For Sama (5 Stars)
Edge of Democracy (4.5 Stars)
American Factory (4 Stars)
Honeyland (4 Stars)
Cave (3 Stars)
Ok, I admit it – I tend to like documentaries. You can tell that by how high my average rating is for this year’s five nominees. A good documentary is more than just a telling of basic facts. If it is well crafted, it also delivers the emotional impact of a particular perspective. A documentary shouldn’t pretend to be 100% objective – it isn’t a news broadcast. You should expect that the director is trying to sway you to a particular position – it is more like an editorial on page 2 than a front page news story. All five of this year’s nominees succeed in that mission, but some a little better than others.

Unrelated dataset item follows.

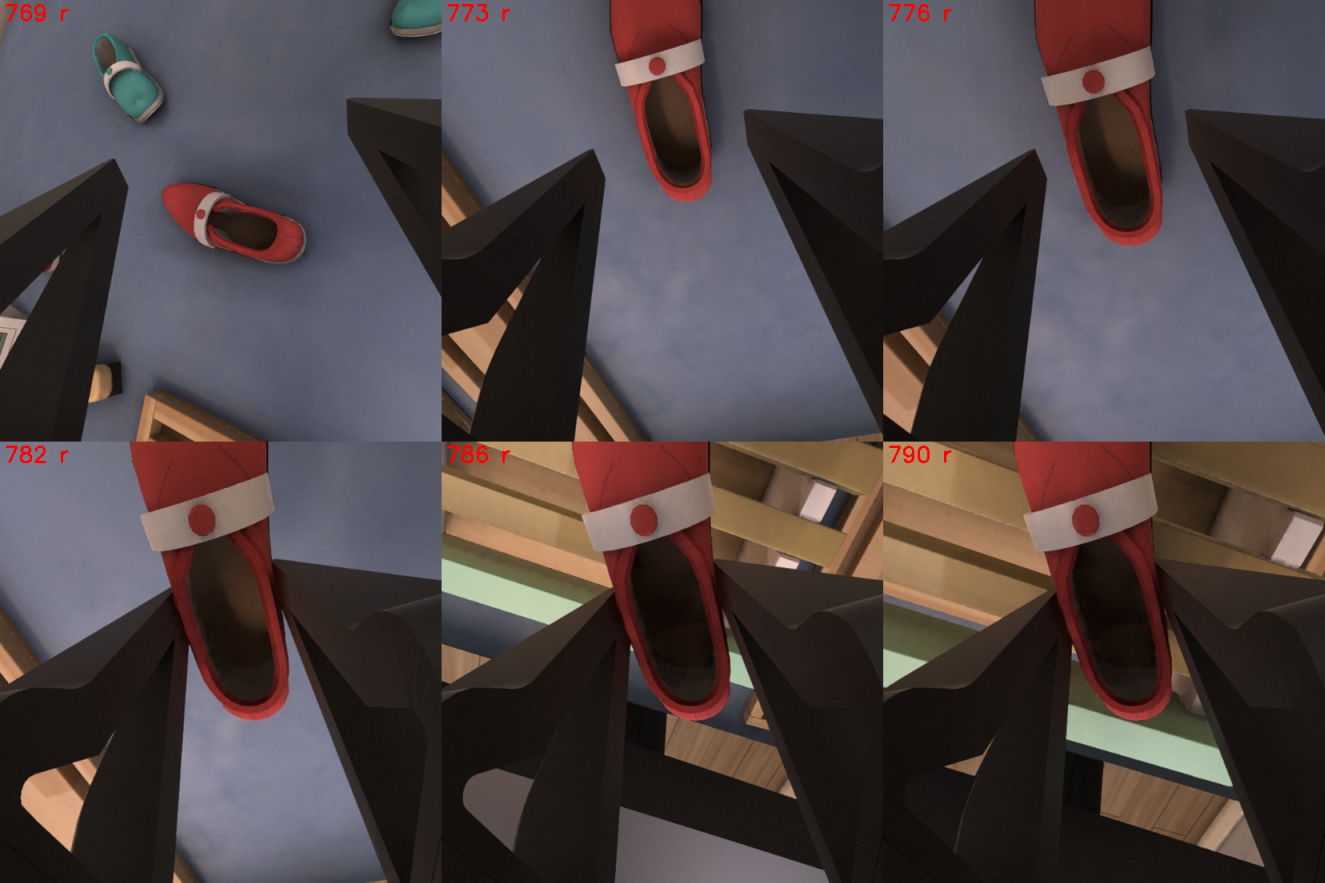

Two of this year’s nominees treat the Syrian civil war – a recurring theme in Oscar documentary nominees. Both of them come from the same perspective – that what the Syrian regime (with Russian help) is doing to their people is simply inhuman and deserving of attention. But comparing these two movies shows exactly how differently the perspective can be delivered. In The Cave, we have a more traditional film, dispassionately documenting the bombing of a neighborhood on the outskirts of Damascus, including, ultimately, striking an underground hospital (known as the Cave).
For Sama, on the other hand, is a personal note from a mother to her baby daughter chronicling how the couple struggled for five years to fight Assad’s terror, this time in Aleppo. Her film is a powerful attempt to explain to her baby why she and her husband made the choices they did risking the baby’s life to stay in Aleppo right up to the last moments when they make a harrowing escape to Turkey. For me, this was the most powerful of this year’s documentaries and the one to watch if you only have time for one.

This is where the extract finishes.